Timing csv File Reading in R and Python

I am currently working with trade data organized in large csv files. I took this as an opportunity to learn the Pandas package in Python mostly for the HDF5 integration. As a sanity check, I decided to time three methods: read.csv in R base, fread in the data.table package in R, and read.csv in the Pandas package in Python. Let me first say that I am not a programmer. This test is not a definitive benchmark of the three methods. It is a benchmark of the “out-of-the-box” functionality available to the non-programmer trying to use code to get shit done. I used time.time() in Python and proc.time() in R to read 10,000,000 rows of mixed data types. Without further ado, here are the results: read.csv in R took 131.45 seconds, read.csv in Pandas took 27.741 seconds, and the winner was fread in the data.table package clocking in at 14.018 seconds. Unfortunately, fread needs more TLC in determining data types and missing values. Pandas just works right the first time. I also prefer the time manipulation in Pandas compared to the XTS package in R but not enough to deal with two languages in one project.

Graphing Fed Data

The quantmod package is great for grabbing various financial data series from online sources like Google, Yahoo, Oanda, and the Federal Reserve. It also has some nifty technical charts that look very nice but are rather difficult to modify. One such problem is charting multiple data series. In quantmod, you could do this:

library(quantmod)
variables=c(“INDPRO”,”TCU”); names=c(“Industrial Production”,”Capacity Utilization SA”)
getSymbols(variables,src=”FRED”)
recent=120 #Set number of most recent observations
chartSeries(last(get(variables[1]),recent),name=names[1],minor.ticks=FALSE,theme=”white”,yrange=c(70,100))
addTA(last(get(variables[2]),recent),on=1)

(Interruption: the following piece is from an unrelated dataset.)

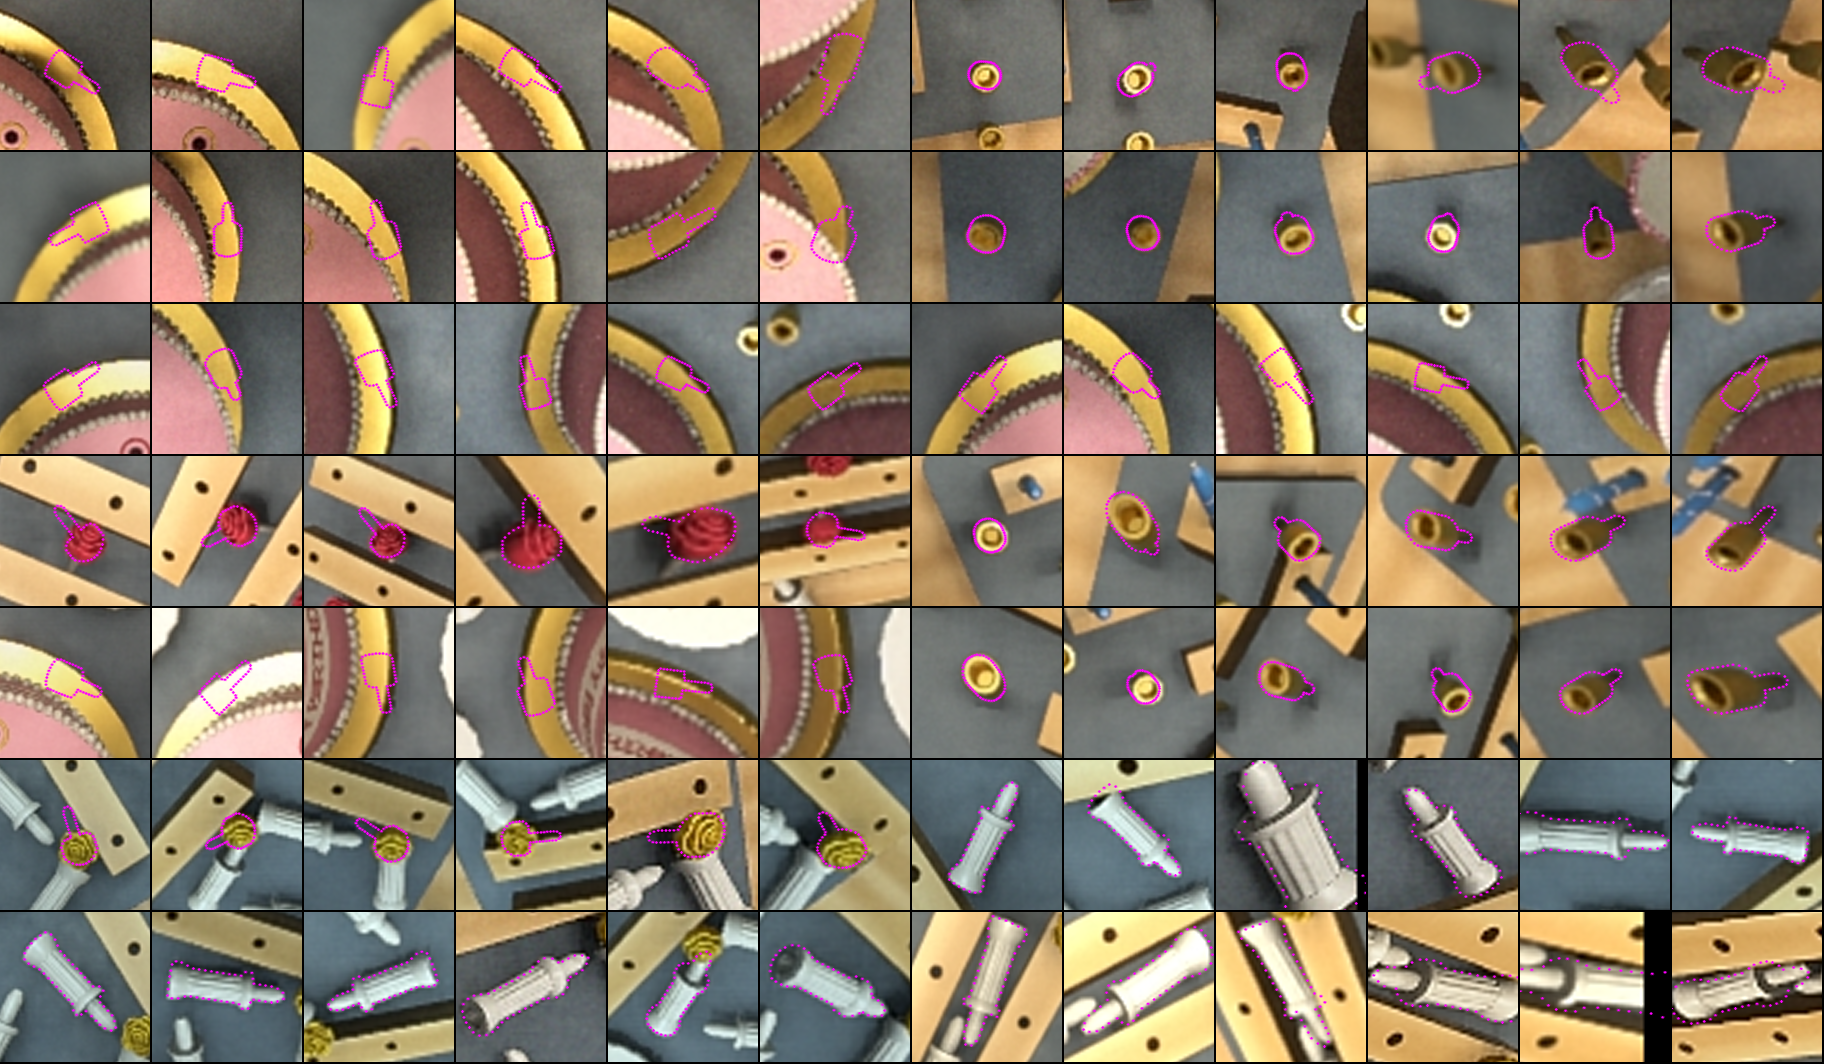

It works but doesn’t really give you a result that you would want to publish. While there are probably ways to clean this up and make it presentable, it starts to become more work than it is worth.

The ggplot2 package does not really take advantage of xts and zoo class objects but it is fairly simple to transform them into a dataframe to use with ggplot. The same exercise as above can be done with greater control and what I would consider to be better quality graphics in ggplot.

library(quantmod,ggplot2)
variables=c(“INDPRO”,”TCU”); names=c(“Industrial Production”,”Capacity Utilization SA”)
getSymbols(variables,src=”FRED”)
recent=120 #Set number of most recent observations
temp=as.data.frame(merge.xts(last(get(variables[1]),recent),last(get(variables[2]),recent)))
temp$Date=as.Date(row.names(temp)); temp=melt(temp,id=”Date”,measure=c(“TCU”,”INDPRO”))
qplot(Date,value,data=temp,geom=”line”,colour=variable,ylab=”Index”)

Is it longer? Yes. Is it worth the extra effort? I certainly think so.